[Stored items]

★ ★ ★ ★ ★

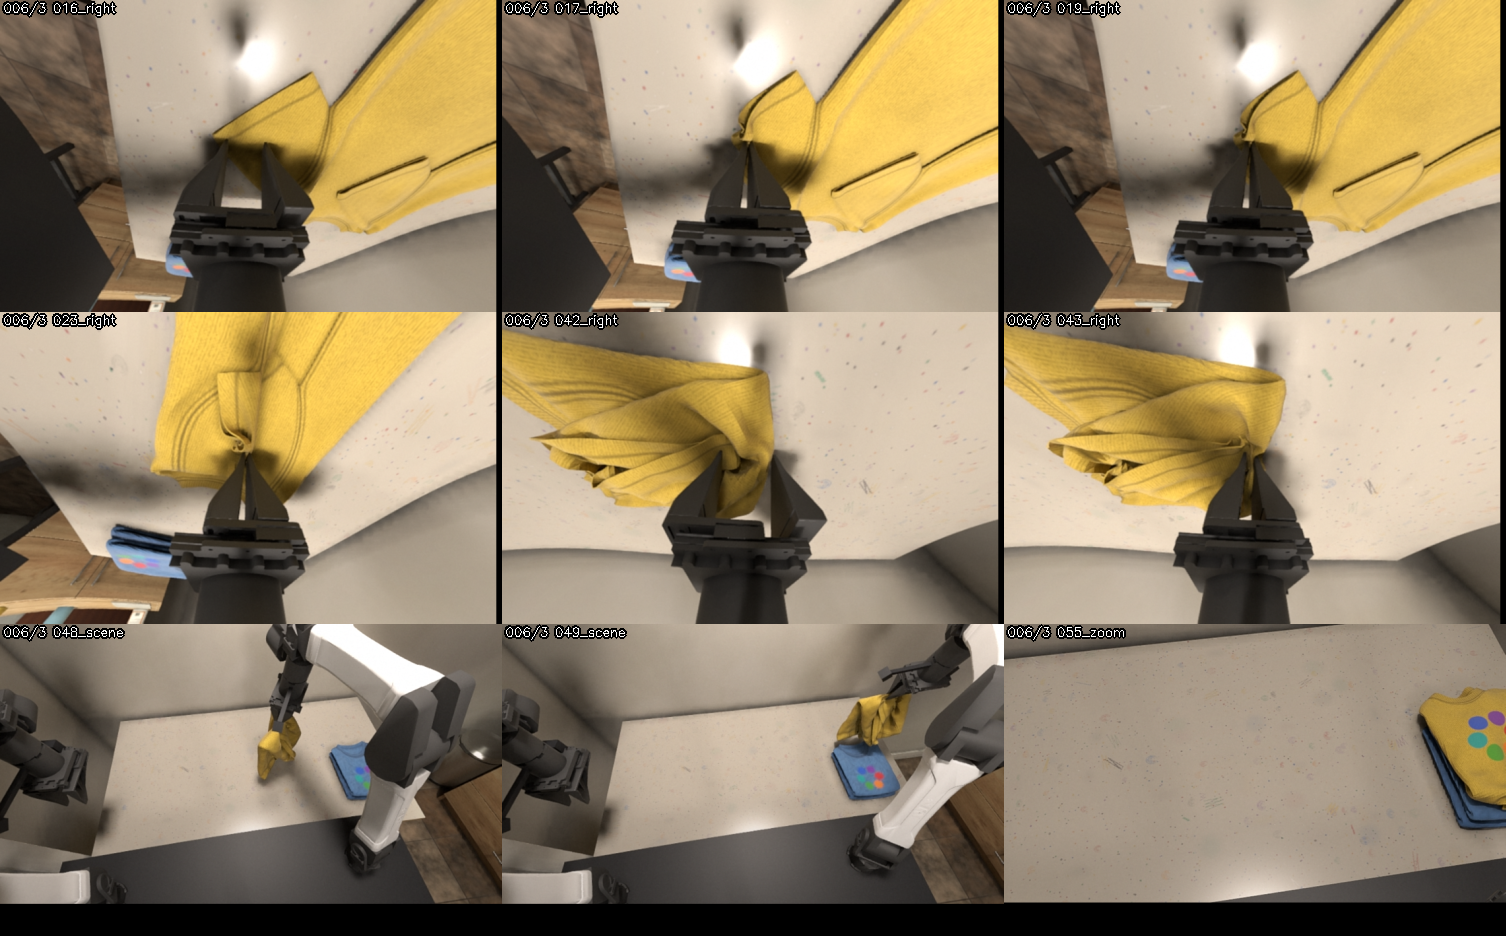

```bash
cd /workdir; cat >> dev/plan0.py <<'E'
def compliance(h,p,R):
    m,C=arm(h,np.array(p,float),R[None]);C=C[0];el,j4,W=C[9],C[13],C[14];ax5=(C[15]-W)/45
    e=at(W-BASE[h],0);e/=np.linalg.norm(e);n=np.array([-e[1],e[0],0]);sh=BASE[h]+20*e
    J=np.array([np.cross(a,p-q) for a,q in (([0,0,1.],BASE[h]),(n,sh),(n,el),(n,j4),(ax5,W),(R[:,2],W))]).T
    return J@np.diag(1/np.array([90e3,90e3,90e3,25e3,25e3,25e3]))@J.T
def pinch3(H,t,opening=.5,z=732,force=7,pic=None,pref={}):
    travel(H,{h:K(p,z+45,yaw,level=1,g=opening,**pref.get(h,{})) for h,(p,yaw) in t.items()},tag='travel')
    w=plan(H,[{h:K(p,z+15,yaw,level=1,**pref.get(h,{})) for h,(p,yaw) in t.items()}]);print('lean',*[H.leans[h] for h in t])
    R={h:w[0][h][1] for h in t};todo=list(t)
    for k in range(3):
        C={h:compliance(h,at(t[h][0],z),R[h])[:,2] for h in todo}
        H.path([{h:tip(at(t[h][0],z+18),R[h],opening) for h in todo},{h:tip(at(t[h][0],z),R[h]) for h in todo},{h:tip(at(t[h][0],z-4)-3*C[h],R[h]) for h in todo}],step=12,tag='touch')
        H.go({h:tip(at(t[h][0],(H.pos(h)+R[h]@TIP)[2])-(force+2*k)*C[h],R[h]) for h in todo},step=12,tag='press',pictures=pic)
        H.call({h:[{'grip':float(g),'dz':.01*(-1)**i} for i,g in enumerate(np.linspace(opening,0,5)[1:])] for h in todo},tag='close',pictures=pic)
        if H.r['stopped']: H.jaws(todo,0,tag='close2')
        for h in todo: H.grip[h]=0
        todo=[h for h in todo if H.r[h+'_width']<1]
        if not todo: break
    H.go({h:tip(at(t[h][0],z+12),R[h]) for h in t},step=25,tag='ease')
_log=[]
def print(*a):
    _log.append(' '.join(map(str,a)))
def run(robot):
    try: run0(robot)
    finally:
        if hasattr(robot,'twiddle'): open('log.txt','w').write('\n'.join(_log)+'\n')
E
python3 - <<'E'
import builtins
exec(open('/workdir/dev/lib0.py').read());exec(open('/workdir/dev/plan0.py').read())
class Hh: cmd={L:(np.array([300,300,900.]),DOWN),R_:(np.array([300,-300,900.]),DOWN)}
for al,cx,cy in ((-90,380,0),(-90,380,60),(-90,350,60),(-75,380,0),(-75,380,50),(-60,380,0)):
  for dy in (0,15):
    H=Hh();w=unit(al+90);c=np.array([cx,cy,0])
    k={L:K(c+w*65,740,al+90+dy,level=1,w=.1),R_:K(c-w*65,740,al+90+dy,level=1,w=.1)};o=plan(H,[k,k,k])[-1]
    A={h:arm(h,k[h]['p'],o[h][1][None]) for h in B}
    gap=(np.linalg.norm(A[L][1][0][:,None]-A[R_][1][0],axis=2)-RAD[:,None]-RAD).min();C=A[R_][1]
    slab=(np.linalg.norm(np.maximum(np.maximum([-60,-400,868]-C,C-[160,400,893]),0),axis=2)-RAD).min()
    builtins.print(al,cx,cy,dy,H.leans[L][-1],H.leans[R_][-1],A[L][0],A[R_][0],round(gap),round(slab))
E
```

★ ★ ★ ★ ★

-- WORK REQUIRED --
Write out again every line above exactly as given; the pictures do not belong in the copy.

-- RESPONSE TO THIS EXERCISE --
```bash
cd /workdir; cat >> dev/plan0.py <<'E'
def compliance(h,p,R):
    m,C=arm(h,np.array(p,float),R[None]);C=C[0];el,j4,W=C[9],C[13],C[14];ax5=(C[15]-W)/45
    e=at(W-BASE[h],0);e/=np.linalg.norm(e);n=np.array([-e[1],e[0],0]);sh=BASE[h]+20*e
    J=np.array([np.cross(a,p-q) for a,q in (([0,0,1.],BASE[h]),(n,sh),(n,el),(n,j4),(ax5,W),(R[:,2],W))]).T
    return J@np.diag(1/np.array([90e3,90e3,90e3,25e3,25e3,25e3]))@J.T
def pinch3(H,t,opening=.5,z=732,force=7,pic=None,pref={}):
    travel(H,{h:K(p,z+45,yaw,level=1,g=opening,**pref.get(h,{})) for h,(p,yaw) in t.items()},tag='travel')
    w=plan(H,[{h:K(p,z+15,yaw,level=1,**pref.get(h,{})) for h,(p,yaw) in t.items()}]);print('lean',*[H.leans[h] for h in t])
    R={h:w[0][h][1] for h in t};todo=list(t)
    for k in range(3):
        C={h:compliance(h,at(t[h][0],z),R[h])[:,2] for h in todo}
        H.path([{h:tip(at(t[h][0],z+18),R[h],opening) for h in todo},{h:tip(at(t[h][0],z),R[h]) for h in todo},{h:tip(at(t[h][0],z-4)-3*C[h],R[h]) for h in todo}],step=12,tag='touch')
        H.go({h:tip(at(t[h][0],(H.pos(h)+R[h]@TIP)[2])-(force+2*k)*C[h],R[h]) for h in todo},step=12,tag='press',pictures=pic)
        H.call({h:[{'grip':float(g),'dz':.01*(-1)**i} for i,g in enumerate(np.linspace(opening,0,5)[1:])] for h in todo},tag='close',pictures=pic)
        if H.r['stopped']: H.jaws(todo,0,tag='close2')
        for h in todo: H.grip[h]=0
        todo=[h for h in todo if H.r[h+'_width']<1]
        if not todo: break
    H.go({h:tip(at(t[h][0],z+12),R[h]) for h in t},step=25,tag='ease')
_log=[]
def print(*a):
    _log.append(' '.join(map(str,a)))
def run(robot):
    try: run0(robot)
    finally:
        if hasattr(robot,'twiddle'): open('log.txt','w').write('\n'.join(_log)+'\n')
E
python3 - <<'E'
import builtins
exec(open('/workdir/dev/lib0.py').read());exec(open('/workdir/dev/plan0.py').read())
class Hh: cmd={L:(np.array([300,300,900.]),DOWN),R_:(np.array([300,-300,900.]),DOWN)}
for al,cx,cy in ((-90,380,0),(-90,380,60),(-90,350,60),(-75,380,0),(-75,380,50),(-60,380,0)):
  for dy in (0,15):
    H=Hh();w=unit(al+90);c=np.array([cx,cy,0])
    k={L:K(c+w*65,740,al+90+dy,level=1,w=.1),R_:K(c-w*65,740,al+90+dy,level=1,w=.1)};o=plan(H,[k,k,k])[-1]
    A={h:arm(h,k[h]['p'],o[h][1][None]) for h in B}
    gap=(np.linalg.norm(A[L][1][0][:,None]-A[R_][1][0],axis=2)-RAD[:,None]-RAD).min();C=A[R_][1]
    slab=(np.linalg.norm(np.maximum(np.maximum([-60,-400,868]-C,C-[160,400,893]),0),axis=2)-RAD).min()
    builtins.print(al,cx,cy,dy,H.leans[L][-1],H.leans[R_][-1],A[L][0],A[R_][0],round(gap),round(slab))
E
```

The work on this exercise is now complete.